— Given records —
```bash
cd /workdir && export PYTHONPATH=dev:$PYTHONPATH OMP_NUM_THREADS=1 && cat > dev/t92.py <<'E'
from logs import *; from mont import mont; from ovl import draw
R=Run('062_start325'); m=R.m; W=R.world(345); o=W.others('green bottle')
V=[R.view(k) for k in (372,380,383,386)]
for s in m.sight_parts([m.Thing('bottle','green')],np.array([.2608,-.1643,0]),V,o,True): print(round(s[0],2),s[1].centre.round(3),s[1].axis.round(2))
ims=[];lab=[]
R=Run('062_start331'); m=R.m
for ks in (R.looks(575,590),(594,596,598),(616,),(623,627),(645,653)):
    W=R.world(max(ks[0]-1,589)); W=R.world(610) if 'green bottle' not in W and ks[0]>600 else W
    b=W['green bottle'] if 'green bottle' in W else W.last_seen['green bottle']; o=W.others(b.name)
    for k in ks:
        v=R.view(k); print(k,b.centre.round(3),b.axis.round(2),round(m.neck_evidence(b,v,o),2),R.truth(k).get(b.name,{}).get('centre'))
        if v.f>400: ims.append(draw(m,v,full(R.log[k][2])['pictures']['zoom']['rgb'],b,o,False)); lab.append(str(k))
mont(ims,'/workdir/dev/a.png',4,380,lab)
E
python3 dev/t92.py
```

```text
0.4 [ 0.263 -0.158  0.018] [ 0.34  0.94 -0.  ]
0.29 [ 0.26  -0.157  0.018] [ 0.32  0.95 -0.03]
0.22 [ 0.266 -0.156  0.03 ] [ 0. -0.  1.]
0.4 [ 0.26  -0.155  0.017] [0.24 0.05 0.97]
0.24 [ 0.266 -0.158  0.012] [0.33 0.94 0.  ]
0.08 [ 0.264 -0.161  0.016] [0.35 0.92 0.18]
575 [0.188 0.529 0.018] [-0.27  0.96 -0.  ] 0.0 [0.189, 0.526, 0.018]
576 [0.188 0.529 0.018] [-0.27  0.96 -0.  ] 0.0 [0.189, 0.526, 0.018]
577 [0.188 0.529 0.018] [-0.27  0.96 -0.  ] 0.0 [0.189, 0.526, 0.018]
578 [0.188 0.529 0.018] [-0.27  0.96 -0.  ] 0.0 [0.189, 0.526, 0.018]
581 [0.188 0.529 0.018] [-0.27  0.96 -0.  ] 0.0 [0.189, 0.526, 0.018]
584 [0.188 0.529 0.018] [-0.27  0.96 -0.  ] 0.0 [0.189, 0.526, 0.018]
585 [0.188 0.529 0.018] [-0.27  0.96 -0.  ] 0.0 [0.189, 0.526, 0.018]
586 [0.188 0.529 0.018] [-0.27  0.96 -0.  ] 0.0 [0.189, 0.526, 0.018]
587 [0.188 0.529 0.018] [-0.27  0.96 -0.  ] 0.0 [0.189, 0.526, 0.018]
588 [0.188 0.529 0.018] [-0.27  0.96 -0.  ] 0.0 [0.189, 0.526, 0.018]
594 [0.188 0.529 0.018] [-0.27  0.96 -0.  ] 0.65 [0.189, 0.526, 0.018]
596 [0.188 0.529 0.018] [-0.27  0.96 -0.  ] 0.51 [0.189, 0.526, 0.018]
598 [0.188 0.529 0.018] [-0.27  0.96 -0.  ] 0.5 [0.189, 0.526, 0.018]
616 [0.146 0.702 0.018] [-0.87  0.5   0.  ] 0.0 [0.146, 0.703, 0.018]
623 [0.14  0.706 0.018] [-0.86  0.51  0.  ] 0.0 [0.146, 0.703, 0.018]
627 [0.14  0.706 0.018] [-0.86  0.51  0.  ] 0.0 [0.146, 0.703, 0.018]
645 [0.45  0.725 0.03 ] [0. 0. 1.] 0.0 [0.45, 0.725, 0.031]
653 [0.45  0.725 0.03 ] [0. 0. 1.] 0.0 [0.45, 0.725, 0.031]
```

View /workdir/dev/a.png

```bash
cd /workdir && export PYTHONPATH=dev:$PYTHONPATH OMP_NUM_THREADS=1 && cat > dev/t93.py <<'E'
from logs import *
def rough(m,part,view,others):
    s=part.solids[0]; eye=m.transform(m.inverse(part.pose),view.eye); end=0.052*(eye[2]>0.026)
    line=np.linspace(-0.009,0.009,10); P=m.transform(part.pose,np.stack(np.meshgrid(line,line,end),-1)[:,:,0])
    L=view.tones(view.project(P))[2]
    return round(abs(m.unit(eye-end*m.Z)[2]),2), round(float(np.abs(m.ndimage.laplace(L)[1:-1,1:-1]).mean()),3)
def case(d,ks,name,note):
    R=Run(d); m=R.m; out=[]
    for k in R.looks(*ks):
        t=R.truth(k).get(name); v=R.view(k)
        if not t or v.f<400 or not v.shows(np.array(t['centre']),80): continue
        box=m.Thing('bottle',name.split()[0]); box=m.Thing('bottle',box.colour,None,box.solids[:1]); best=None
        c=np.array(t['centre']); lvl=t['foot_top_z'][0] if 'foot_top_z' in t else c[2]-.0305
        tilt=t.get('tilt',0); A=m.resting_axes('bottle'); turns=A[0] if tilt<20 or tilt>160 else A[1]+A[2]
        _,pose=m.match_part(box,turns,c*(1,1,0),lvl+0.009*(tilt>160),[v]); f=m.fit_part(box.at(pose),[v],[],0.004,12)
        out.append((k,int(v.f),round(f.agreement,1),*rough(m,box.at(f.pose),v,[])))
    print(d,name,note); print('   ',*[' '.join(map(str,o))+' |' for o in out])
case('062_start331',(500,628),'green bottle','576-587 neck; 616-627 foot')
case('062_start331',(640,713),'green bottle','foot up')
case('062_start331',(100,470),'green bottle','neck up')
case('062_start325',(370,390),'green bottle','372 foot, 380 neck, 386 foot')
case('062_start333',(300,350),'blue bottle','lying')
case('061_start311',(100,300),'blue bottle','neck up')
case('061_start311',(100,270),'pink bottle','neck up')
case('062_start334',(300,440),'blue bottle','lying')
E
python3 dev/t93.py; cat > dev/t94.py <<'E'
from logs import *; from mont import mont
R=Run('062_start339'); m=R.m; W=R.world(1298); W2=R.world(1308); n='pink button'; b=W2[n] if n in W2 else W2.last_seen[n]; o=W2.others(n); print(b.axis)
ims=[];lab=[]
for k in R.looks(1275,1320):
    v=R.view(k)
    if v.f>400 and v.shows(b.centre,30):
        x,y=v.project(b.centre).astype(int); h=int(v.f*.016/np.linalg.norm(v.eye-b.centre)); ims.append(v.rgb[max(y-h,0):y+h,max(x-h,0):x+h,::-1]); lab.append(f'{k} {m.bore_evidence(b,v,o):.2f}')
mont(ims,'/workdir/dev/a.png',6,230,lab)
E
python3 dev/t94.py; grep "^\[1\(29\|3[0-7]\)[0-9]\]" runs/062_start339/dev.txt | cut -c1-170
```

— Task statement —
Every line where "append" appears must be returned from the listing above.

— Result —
        if v.f>400: ims.append(draw(m,v,full(R.log[k][2])['pictures']['zoom']['rgb'],b,o,False)); lab.append(str(k))
        out.append((k,int(v.f),round(f.agreement,1),*rough(m,box.at(f.pose),v,[])))
        x,y=v.project(b.centre).astype(int); h=int(v.f*.016/np.linalg.norm(v.eye-b.centre)); ims.append(v.rgb[max(y-h,0):y+h,max(x-h,0):x+h,::-1]); lab.append(f'{k} {m.bore_evidence(b,v,o):.2f}')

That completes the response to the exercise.